Prager must have skipped Leviticus 19:16: “Do not stand idly by the blood of your neighbor.” Help your neighbors live, save them from danger. You are responsible for their safety. Therefore, getting vaccinated is now law (Halakha) in Judaism.
The Orthodox journal Tradition argues that we must get vaccinated after consulting leading Rabbinic authorities. R. Moshe Ehrenreich, R. Yosef Carmel, R. Zalman Nechemiah Goldberg, R. Nachum Rabinovitch, and R. Yisrael Rosen say, “If the vast majority of the physicians in the world and in Israel state unequivocally that one must vaccinate, this becomes halakha, like any halakha, and perhaps even more so because it is known that we act more stringently with dangers than with prohibitions.” R. Hershel Schachter says: “If a democratic government ultimately legislates that a COVID-19 vaccination is safe for the general public or specific populations, people must comply with this ruling. Jews who refuse to abide by government-mandated vaccination endanger all of society and cause hillul Hashem.” To refuse vaccination desecrates God by acting unhelpfully in front of others.

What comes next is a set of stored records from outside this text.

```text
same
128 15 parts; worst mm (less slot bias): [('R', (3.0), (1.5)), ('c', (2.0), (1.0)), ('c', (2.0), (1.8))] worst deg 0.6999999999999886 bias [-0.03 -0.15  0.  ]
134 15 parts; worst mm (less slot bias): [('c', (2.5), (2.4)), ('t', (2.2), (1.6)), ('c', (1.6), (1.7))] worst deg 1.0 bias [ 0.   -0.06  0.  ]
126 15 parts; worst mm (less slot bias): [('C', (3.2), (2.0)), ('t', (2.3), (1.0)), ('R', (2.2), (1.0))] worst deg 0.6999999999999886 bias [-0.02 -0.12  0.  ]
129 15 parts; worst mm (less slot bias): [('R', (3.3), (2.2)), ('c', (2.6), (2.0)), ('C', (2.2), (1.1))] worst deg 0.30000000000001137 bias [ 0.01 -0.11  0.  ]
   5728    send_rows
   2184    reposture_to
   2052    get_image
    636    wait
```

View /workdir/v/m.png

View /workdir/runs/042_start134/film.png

That explains a lot. I don’t know who Dennis Prager would have been at the Łódź Ghetto, Sobibor, or hiding in the forests. The spectrum includes so many, from Łódź Ghetto Director Chaim Rumkowski to Auschwitz’s 12th Sonderkommando to the angels and the devils to the living and the dead. Few know who they truly would have been when ethics ceased.
We may not know who we would have been then, but what we do know is who we are now during COVID-19. So, I ask: Why are you writing off the “derech” (path), Dennis?
PS: I wish you a speedy recovery with your health intact.